Roberto Lerner,Espacio de crianza
Muchos problemas que suceden dentro del contexto familiar asumen la forma de una explosión. La energía se va acumulando lentamente o, por el contrario, parece expresarse de manera súbita. Resentimiento, frustración, sentimiento de estar recibiendo menos de lo que se da, tristeza, anteceden y siguen estas erupciones que quitan calidad de vida al conjunto y, muchas veces, son el equivalente de un sonoro “¡Misión incumplida!”, una libreta llena de rojos, principalmente para los padres, que se dicen algo así como “si no fuera por esto, todo sería felicidad”.
Muchas veces se asume que esas conflagraciones son la respuesta a la conducta, actitud o decisión de uno de los miembros del grupo familiar. Fulano se emborracha, mengano no estudia, zutano no emerge de su depresión, perencejo no deja la pantalla de videojuegos o chat, o se gasta más de lo que tiene comprando en el centro comercial o en el casino. Y ¡Pum!

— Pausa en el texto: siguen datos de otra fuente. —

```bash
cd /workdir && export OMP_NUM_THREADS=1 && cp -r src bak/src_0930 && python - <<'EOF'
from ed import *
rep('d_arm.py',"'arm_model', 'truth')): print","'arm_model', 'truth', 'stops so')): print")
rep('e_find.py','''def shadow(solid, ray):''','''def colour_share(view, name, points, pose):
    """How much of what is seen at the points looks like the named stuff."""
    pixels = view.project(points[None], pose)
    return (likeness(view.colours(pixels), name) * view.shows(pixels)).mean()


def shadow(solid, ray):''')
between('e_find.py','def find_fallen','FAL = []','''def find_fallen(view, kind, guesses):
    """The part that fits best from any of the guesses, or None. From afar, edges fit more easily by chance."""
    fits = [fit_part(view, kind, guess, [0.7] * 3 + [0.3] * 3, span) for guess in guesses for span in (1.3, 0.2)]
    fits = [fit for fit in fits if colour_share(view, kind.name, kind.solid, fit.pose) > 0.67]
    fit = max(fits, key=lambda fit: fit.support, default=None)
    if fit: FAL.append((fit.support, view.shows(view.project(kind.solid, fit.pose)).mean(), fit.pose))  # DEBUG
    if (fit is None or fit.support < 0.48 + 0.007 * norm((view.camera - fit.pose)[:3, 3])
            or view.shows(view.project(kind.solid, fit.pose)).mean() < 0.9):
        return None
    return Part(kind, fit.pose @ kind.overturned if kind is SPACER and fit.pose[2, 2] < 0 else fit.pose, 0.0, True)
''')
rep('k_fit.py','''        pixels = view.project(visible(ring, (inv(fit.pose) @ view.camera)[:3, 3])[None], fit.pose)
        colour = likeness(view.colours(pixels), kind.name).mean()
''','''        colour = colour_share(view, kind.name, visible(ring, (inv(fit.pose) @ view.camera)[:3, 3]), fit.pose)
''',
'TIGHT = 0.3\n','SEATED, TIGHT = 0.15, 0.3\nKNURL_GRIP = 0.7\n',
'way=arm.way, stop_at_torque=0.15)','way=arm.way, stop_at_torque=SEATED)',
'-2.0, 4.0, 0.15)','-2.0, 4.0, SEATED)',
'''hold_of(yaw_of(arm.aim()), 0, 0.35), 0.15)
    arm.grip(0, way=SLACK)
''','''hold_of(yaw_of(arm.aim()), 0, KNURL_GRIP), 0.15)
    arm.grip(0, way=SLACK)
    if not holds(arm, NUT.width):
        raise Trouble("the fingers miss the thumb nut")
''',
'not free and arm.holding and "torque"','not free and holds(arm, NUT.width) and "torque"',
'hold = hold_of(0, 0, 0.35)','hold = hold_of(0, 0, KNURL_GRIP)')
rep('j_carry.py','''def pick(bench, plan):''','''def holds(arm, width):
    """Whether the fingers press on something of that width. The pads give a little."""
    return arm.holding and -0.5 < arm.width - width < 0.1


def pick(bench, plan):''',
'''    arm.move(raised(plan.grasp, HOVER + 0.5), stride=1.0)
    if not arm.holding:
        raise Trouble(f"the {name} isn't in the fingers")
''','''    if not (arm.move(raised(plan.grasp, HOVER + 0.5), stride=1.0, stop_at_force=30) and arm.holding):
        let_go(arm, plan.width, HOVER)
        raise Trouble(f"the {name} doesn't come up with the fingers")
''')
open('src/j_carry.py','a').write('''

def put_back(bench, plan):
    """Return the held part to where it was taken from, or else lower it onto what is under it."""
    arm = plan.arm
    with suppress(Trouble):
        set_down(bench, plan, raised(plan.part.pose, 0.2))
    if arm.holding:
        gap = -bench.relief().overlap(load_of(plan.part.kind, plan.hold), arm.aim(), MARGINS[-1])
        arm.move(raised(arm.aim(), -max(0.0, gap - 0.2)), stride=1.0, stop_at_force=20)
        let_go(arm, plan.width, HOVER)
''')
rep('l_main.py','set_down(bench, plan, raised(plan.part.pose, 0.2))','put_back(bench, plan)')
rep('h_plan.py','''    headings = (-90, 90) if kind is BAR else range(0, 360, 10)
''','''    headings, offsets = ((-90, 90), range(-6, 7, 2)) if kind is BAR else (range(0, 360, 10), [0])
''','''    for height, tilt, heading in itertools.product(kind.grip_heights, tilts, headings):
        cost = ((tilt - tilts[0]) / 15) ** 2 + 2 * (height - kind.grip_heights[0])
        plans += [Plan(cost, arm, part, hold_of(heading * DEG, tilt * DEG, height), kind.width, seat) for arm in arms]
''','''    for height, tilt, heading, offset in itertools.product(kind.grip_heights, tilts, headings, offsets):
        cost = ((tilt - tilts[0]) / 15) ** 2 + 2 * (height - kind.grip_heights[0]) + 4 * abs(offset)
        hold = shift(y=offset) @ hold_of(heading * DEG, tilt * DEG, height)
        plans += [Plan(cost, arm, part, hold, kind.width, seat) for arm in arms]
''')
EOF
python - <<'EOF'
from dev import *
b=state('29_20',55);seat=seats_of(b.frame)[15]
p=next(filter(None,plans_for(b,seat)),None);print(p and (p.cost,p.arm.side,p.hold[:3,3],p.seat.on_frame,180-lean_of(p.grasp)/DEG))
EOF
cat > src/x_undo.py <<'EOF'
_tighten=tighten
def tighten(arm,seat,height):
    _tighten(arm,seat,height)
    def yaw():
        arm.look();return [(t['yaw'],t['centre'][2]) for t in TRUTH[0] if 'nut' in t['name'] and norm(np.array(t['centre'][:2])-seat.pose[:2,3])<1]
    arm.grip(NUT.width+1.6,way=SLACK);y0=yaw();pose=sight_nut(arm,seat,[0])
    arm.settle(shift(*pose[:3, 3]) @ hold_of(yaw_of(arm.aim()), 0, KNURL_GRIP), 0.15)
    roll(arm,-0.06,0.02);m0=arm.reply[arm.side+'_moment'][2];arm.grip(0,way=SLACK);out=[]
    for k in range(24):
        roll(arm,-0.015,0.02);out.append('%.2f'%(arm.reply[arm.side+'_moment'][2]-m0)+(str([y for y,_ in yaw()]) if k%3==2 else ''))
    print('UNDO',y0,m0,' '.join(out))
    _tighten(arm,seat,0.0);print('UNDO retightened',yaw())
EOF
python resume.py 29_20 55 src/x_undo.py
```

El otro día frente a padre, madre e hijo, tratando de entender sus complejas relaciones, de cambiar el círculo vicioso de un padre que actúa con intensidad, pero en el fondo no habla; una madre que habla con intensidad pero en el fondo no actúa, y un hijo que no parece hacer ni uno ni otro, el papá dijo algo —habló de verdad— que puso el acento en la dinámica y no en un sola persona.
“Lo que ocurre”, aseveró, “es que yo soy la dinamita, la mamá el fulminante y mi hijo la mecha”. Aunque mis conocimientos químicos dejan mucho que desear, me pareció una buena metáfora, y sobre ella vamos a trabajar para desactivar las explosiones que pueden hacer la vida imposible.